In 2011, more Americans connected to the Internet than ever before, although differences continued to exist between those with use and those without. Just as with differences in use, variation in the ways that people were connecting online and the frequency of their use remained prevalent as well.
This report provides household and individual level analysis of computer usage and Internet use. The findings are based on data collected in a July 2011 supplement to the Current Population Survey (CPS), which includes questions about computer ownership, Internet use both inside and outside the home, and the additional devices that people use to go online. The U.S. Census Bureau has asked questions in the CPS about computer use since 1984 and Internet use since 1997. This narrative report is complemented by a detailed table package that allows users to explore the data in more detail.

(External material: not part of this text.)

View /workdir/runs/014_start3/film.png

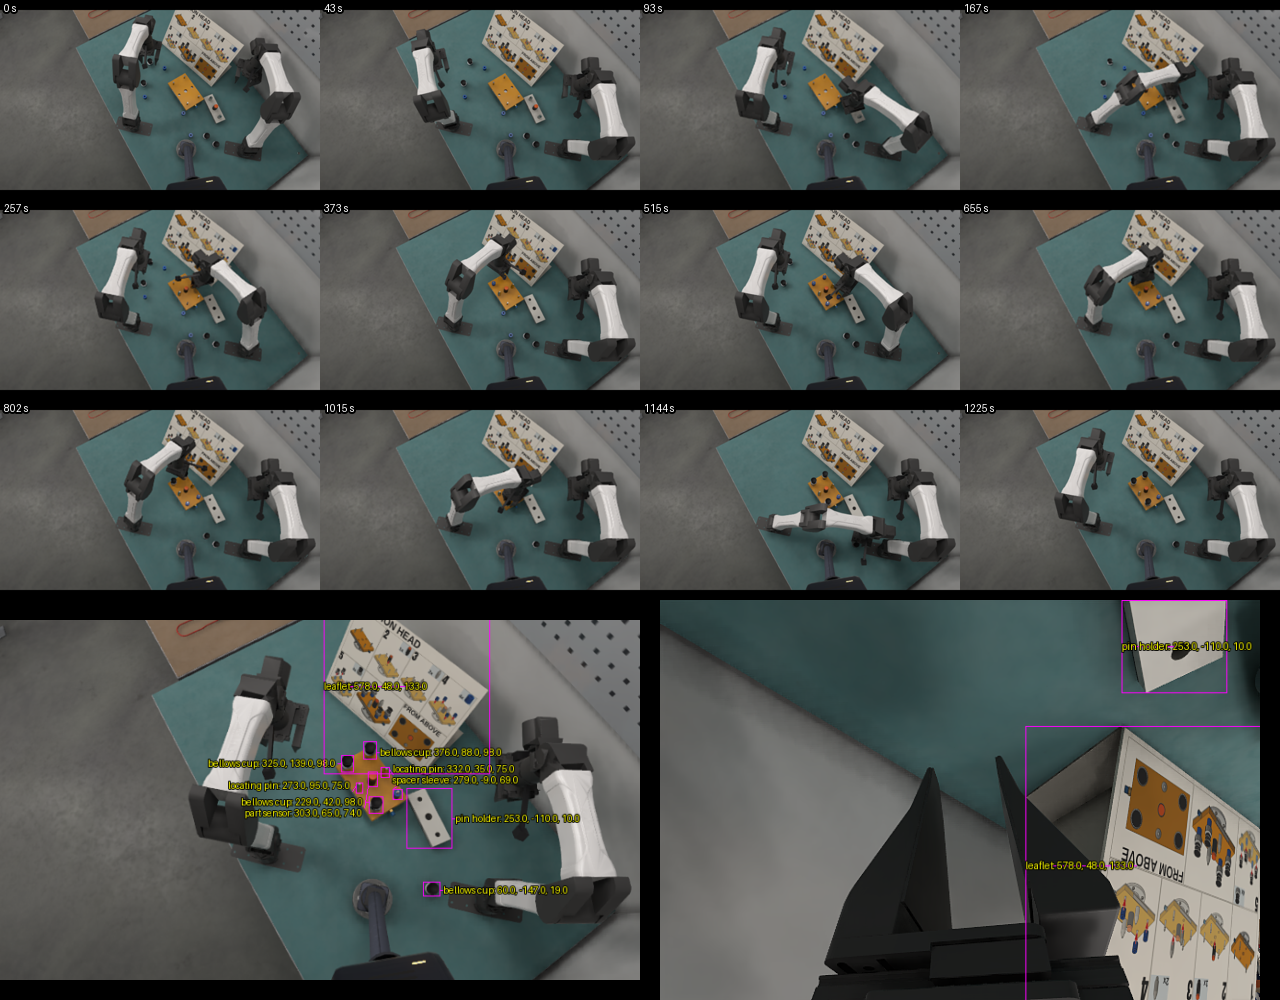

In 2011, household respondents were asked how many computers were present in their home. Respondents were also asked whether anyone in their household used the Internet from that home. Later in the survey, respondents were asked about the individual Internet activities of all members of the household, including whether they accessed the Internet, where that use took place, and what types of devices they used. Over time, the Census Bureau has changed the wording of many questions in the Computer and Internet Use Supplement. Appendix Table A presents a summary of these changes.
This report begins with a summary of computer and Internet use in American households since 1984, while the second part addresses use specifically in 2011. The final section presents a new “Connectivity Continuum” designed to show variations across an all-inclusive scale of personal technology adoption in the general public.